No podemos reconstruir el recorrido de Belarmino, ya que no sabemos a dónde va.
Pero al menos yo puedo escuchar sus pasos cuando el día clarea, escuchar el
viento que da contra su rostro y le mueve el cabello, el olor a mar del norte,
a salado muy fuerte, a su alrededor; el gris interminable del agua ondulándose
en los ojos donde andan también el mercante que se acerca con sus guiños de luz,
el que atraca, los que cargan y descargan-¿cuál de ellos es el Monserrat, el
Reyna María, el Mindanao, el Isla Paway…, de ser esos los de tal día?-, todos
en curso entre Las Antillas y la península?
Casi cuanto topa en el trayecto tiene gusto a mañana, pues está apenas
erigiéndose o se improvisa. Y eso no es, de nuevo, cualquier cosa y cala muy
dentro del muchacho, advirtiéndole que el mundo está rehaciéndose sin parar[11].
Y aunque nadie lo convoque a meter la mano en el asunto, o de hecho le advierta
que se aparte, el mensaje es claro: si las puertas de la transformación quedan
abierta, también lo están para él.
Ningún otro rasgo, creo, define con tal precisión a mi abuelo, como ése: el
hacerse a sí mismo, hoy, durante la creación del Sindicato Minero de Obreros
Asturianos (SOMA), la Revolución de 1934, la Guerra Civil y el exilio. En su
caso, a diferencia de quienes perciben algo semejante y, con recursos o sed de
riquezas, se preparan a hacer el futuro a solas o con un círculo familiar,
Belarmino, por encima aún de su posible deseo, no encontrará más alternativa
que ir en compañía de muchos, y cuánto mayor sea el número, mejor.
Eso desborda el pequeño ámbito geográfico que conoce y del que tal vez trata de
imaginar en el tráfico de los barcos, de los hombres y las mercancías portados
por ellos.
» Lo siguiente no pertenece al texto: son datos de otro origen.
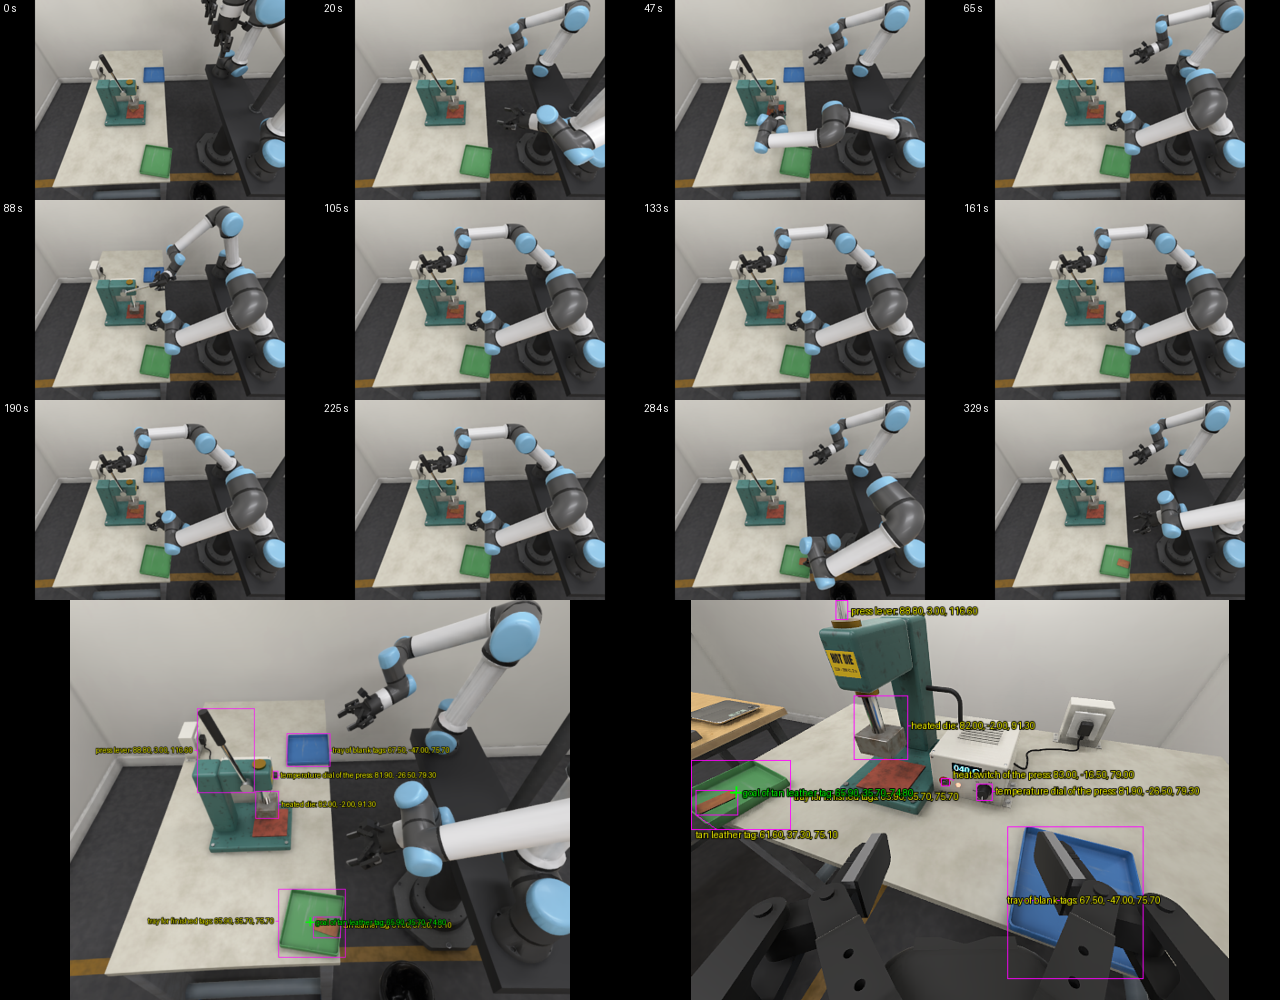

Y de vuelta topamos con temas centrales: la sociedad mundial en
surgimiento hace un siglo[12],
y la imaginación.
Aproximadamente entre los años 1901-1903 en el cual anda ahora nuestra
historia, Manuel Vigil está sentando las bases del socialismo asturiano. El
hombre es consciente, claro, de seguir las huellas de cientos de miles de
hombres y mujeres de Europa y otras partes[13],
que produjeron o contribuyeron a sucesos tan culminantes como las revoluciones
de 1848 y la Comuna de 1871 en París.
La primera hermana del abuelo, Paz, sirve en la finca de un médico de Ceares,
El ama es remilgosa y malhumorienta, y un día tacha de “guarra” a la cría. De
tarde ésta se acerca al provisional hogar de la familia, entre llantos se
sincera con la madre y da marcha atrás, a la finca.
La mañana siguiente Belarmino, de doce años, es enterado del asunto y no duda:
se presenta en casa del médico, dice cuatro verdades a la señora y de la mano
saca para siempre de allí a la hermana.
Aunque el gesto es noble y justiciero, tiene un no pequeño coste: la familia se
queda sin un ingreso modesto pero insustituible. ¿Se lo reclaman Sandalio o
Cándida? No, y el hecho tiene una honda significación. En silencio, respetando
la autoridad de la pareja, el único hijo varón toma cada vez más las riendas de
la familia.
De modo que debe darse crédito a quienes afirman que del muchacho sale la idea
de marcharse a la cuenca del Nalón, en el nuevo acto revolucionario con el cual
los Tomás Álvarez imitan a miles de los que crecientemente, y en el más
estricto sentido del término, son sus semejantes.